The results in Fig. 14 show that, compared to ResNet34, the network used in this section has higher accuracy and less fluctuation. Compared to deform_R0, the average accuracy of the network in this paper increased, but the fluctuation of the accuracy rate is slightly higher. Compared to deform_R1 and deform_R3, the average accuracy of the network in this paper is larger, and the fluctuation is smaller. Compared to "indeform," the fluctuation of the network in this paper is slightly higher, and the accuracy rate is higher. Taken together, because the deformable feature map residual network proposed in this paper can focus the sampling in the region of interest of the feature map, it has the best performance in identifying engine sound.

Comparison experiment on feature recalibration

We verified the effectiveness of the SEB feature recalibration module. The features acquired by the feature extraction module of the deformable feature map residual network were fused with MFCCs, and classification was performed after the fused features were recalibrated using SEB. The accuracy of the classification was compared to that when using fusion features without recalibration. Figure 8 shows the deformable feature map residual network, and Table 3 shows the experimental results.

Table 3 Accuracy of engine sound (%) before and after SEB feature recalibration.

In Table 3, we see that the accuracy rate for identifying engine sounds under different operating conditions using the recalibrated SEB feature is higher than when using SEB features without recalibration. Moreover, the standard deviation of the accuracy rate for recognizing sounds from various operating conditions is reduced. Because the feature recalibration module employed here uses two fully connected layers to fit different channel characteristics, we performed a weighted calculation for the channel features and the features extracted by the feature extraction module. This indicates that SEB recalibration can improve the accuracy of engine sound recognition under different operating conditions.

Comparison experiment with current methods

We conducted comparison experiments with several typical methods using the AudioSet and VGGSound datasets, with results shown in Table 4. Because the accuracy rate published in today's open literature does not have a consistent format, we have unified them to contain two places after the decimal and listed them in Table 4. The proposed deformable feature map residual network has obvious advantages for engine operating condition recognition.

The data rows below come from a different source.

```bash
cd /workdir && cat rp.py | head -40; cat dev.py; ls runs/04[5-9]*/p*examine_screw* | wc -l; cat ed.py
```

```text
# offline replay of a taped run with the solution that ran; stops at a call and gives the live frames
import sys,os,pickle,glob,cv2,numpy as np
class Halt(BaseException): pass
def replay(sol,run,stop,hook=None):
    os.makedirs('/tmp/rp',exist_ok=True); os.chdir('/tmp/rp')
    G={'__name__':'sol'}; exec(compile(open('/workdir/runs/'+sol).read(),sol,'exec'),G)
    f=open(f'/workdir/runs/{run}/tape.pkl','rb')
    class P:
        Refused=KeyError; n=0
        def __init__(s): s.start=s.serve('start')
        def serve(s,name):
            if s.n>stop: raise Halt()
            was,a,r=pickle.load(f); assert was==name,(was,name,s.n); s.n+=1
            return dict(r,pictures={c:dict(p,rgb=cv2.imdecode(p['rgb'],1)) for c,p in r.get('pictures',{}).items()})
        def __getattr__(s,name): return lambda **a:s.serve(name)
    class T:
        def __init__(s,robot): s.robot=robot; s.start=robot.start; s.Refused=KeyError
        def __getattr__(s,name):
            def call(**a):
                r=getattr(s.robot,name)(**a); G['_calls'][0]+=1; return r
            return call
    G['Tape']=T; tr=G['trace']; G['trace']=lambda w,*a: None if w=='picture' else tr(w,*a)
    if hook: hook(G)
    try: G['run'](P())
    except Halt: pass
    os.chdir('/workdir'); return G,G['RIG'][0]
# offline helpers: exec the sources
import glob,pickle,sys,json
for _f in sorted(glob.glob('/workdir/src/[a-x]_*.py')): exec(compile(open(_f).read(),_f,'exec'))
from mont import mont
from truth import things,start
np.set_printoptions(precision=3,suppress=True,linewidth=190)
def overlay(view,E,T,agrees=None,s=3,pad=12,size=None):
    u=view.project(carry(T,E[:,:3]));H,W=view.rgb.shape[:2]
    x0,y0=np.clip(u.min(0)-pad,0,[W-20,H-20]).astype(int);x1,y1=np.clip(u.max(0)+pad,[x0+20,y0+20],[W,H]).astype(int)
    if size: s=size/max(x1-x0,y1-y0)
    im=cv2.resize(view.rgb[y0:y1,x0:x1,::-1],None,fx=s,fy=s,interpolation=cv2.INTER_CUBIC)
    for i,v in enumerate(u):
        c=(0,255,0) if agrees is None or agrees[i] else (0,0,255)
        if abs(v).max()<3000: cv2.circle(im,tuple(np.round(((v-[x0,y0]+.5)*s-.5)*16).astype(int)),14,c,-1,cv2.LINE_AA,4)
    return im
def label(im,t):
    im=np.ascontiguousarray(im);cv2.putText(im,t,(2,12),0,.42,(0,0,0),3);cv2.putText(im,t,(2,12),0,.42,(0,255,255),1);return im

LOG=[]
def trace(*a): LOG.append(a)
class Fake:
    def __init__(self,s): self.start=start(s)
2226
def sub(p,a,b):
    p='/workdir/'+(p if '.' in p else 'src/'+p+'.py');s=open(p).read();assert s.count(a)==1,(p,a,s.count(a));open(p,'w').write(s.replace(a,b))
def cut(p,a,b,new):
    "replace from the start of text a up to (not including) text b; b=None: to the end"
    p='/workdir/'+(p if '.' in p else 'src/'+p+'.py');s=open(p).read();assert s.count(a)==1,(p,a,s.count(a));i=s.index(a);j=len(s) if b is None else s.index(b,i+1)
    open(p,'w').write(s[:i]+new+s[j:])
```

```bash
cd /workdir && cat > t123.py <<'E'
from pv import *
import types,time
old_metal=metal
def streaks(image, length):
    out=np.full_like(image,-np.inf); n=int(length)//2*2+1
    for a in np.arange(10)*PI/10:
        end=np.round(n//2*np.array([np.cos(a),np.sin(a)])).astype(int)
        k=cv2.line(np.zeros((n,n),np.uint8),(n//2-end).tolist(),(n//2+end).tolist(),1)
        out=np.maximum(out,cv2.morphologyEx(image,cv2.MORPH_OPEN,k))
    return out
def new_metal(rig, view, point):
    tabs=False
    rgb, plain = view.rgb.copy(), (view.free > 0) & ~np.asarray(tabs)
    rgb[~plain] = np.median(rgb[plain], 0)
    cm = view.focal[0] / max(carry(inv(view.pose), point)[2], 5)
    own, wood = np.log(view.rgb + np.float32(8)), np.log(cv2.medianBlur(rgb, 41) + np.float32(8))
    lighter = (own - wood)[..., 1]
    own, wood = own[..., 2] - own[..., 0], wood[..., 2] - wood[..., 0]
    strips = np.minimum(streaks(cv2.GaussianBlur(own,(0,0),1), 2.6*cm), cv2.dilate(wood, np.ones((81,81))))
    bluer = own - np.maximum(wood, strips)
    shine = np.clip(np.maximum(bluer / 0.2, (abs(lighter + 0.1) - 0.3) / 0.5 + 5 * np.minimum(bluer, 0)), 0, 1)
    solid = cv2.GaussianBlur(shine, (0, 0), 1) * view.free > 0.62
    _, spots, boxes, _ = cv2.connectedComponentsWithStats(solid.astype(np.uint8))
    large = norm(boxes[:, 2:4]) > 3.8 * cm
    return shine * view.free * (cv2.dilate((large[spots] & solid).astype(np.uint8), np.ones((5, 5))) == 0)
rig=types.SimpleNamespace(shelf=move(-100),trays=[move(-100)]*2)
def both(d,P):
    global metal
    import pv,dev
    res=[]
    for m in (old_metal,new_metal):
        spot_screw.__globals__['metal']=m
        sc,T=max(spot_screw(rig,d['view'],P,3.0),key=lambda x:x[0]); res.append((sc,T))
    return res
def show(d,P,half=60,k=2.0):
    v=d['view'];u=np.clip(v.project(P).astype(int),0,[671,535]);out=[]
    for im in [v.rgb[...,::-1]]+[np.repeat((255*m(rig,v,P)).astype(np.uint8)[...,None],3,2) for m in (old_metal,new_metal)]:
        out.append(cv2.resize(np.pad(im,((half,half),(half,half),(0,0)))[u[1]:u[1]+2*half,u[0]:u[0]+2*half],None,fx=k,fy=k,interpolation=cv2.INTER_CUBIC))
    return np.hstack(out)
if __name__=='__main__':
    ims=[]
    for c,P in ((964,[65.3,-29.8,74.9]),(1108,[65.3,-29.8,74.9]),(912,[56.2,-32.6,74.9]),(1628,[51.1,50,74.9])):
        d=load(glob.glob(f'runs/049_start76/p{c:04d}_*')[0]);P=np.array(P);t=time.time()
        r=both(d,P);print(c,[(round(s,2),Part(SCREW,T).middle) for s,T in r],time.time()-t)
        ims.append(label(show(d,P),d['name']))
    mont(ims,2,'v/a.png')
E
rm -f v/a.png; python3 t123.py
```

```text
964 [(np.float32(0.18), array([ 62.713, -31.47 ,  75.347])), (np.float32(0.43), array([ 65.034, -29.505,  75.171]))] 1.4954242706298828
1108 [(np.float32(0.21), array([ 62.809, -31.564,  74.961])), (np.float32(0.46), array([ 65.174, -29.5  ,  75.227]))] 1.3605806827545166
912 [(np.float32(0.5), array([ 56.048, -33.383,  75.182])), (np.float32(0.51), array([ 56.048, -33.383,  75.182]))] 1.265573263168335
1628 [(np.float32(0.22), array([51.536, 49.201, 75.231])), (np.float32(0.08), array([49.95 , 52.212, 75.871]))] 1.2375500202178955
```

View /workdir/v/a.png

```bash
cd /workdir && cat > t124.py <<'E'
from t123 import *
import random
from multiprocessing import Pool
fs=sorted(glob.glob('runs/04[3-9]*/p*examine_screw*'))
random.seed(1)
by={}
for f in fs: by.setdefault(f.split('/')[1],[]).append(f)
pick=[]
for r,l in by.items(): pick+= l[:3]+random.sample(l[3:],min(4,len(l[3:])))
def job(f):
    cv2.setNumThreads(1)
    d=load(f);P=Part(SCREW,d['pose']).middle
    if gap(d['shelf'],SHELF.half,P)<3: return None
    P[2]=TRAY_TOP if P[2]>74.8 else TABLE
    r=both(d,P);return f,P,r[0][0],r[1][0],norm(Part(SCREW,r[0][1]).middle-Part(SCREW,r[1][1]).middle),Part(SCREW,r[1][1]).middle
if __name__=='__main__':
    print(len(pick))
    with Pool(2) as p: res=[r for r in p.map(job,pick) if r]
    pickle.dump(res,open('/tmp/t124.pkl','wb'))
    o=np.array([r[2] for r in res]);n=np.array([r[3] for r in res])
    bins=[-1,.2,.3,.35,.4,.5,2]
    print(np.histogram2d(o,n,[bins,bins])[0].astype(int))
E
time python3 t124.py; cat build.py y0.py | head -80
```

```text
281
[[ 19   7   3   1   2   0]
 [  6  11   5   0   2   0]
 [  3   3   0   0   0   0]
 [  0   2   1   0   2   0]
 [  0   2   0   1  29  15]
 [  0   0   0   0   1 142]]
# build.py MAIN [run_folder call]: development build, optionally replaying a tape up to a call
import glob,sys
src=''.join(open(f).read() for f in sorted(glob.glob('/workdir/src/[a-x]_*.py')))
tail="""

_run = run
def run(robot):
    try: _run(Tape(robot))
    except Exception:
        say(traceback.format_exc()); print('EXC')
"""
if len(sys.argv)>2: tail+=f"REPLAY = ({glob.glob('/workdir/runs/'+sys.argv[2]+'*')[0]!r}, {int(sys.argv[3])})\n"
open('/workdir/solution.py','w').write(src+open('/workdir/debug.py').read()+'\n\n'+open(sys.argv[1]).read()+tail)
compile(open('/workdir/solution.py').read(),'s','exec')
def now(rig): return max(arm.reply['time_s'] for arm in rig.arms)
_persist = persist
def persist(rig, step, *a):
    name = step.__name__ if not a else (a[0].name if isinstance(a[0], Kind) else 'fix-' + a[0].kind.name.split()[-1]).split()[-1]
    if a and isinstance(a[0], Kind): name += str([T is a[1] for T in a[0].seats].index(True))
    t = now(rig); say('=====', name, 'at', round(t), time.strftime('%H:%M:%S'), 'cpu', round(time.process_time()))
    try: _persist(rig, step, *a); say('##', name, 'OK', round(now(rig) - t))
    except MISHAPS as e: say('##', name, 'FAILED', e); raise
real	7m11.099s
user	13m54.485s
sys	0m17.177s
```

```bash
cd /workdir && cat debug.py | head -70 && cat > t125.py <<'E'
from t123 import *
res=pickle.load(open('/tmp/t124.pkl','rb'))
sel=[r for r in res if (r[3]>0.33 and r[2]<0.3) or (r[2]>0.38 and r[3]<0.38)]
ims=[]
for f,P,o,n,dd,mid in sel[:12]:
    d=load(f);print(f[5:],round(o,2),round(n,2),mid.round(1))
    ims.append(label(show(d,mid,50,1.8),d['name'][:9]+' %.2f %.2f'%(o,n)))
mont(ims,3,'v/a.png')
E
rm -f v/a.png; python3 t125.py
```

Table 4 Comparison of accuracy of engine sound under different operating conditions as obtained by different methods (%).

Discussion

We studied car engine sounds under five typical operating conditions and proposed a deformable feature map residual network for engine sound recognition. Without changing the positions of sampling points, DFMRB can pass the offset feature map information through a shortcut connect to the lower-level network, which can focus on sampling the region of interest in the input feature map and improve the feature extraction capability of the logarithmic Mel spectrogram for engine sounds under five operating conditions. The features extracted from the deformable feature map residual network are fused with MFCCs and recalibrated by SEB to further improve the engine sound recognition accuracy. It can be seen from the experimental results that, compared with the existing state-of-the-art methods, the method in this paper has the highest accuracy rate. This shows that the method in this paper has certain advantages and can be applied to recognize engine sounds in complex environments or under various engine operating conditions with an unknown signal-to-noise ratio. This provides a method of reference for forecasting automobile malfunctions using AI non-speech-recognition technology, especially for self-driving cars. In the deformable feature map residual network designed in this paper, the pixel offset distance is selected independently by the network within the range of the feature map. We did not study the optimal value of the offset distance, but subsequent research will determine the most suitable offset distance of the pixel.